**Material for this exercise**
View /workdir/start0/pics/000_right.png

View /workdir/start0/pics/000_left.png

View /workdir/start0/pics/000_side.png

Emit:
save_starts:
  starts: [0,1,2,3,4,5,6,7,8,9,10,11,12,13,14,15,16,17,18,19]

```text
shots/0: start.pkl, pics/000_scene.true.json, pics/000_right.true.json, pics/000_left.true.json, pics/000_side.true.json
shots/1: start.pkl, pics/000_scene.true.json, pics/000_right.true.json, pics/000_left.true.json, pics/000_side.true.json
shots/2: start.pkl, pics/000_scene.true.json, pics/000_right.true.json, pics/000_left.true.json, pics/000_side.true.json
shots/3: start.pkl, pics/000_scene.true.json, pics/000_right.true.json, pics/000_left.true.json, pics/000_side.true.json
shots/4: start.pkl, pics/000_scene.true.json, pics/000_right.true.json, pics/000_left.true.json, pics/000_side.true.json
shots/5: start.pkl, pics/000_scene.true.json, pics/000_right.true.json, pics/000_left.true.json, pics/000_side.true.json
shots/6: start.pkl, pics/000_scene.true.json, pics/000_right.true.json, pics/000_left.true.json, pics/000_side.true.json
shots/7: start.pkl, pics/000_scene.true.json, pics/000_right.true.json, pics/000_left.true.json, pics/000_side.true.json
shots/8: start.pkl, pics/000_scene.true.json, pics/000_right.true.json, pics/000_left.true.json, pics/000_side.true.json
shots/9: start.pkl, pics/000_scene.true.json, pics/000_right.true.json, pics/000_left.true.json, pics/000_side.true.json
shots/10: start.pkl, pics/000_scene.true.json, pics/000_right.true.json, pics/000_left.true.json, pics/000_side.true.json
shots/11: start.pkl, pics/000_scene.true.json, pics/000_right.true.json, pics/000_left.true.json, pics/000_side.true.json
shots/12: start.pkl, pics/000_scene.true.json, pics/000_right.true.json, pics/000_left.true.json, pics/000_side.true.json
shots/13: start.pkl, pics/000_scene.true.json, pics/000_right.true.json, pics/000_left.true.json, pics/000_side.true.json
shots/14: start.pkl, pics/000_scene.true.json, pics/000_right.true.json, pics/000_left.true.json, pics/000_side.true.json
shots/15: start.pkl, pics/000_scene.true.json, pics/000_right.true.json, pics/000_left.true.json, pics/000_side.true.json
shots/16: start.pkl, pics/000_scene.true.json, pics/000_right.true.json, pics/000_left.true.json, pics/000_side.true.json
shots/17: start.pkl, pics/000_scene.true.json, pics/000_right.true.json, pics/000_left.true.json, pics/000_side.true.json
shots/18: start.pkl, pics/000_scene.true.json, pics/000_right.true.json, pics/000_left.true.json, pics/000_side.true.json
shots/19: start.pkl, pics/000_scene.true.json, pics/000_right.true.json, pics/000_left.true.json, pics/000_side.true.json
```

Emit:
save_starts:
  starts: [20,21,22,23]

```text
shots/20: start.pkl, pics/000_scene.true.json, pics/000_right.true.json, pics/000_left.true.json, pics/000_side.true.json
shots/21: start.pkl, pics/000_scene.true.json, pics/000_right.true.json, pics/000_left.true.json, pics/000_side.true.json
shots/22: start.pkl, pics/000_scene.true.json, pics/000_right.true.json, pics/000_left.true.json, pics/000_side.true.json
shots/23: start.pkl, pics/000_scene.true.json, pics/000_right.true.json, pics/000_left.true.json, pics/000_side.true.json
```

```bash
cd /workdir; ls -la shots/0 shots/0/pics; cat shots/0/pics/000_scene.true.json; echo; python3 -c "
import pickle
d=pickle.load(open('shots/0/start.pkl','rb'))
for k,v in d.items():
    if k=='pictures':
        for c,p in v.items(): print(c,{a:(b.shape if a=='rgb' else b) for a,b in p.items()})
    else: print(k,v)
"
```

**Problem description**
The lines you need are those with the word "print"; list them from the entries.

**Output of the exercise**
        for c,p in v.items(): print(c,{a:(b.shape if a=='rgb' else b) for a,b in p.items()})
    else: print(k,v)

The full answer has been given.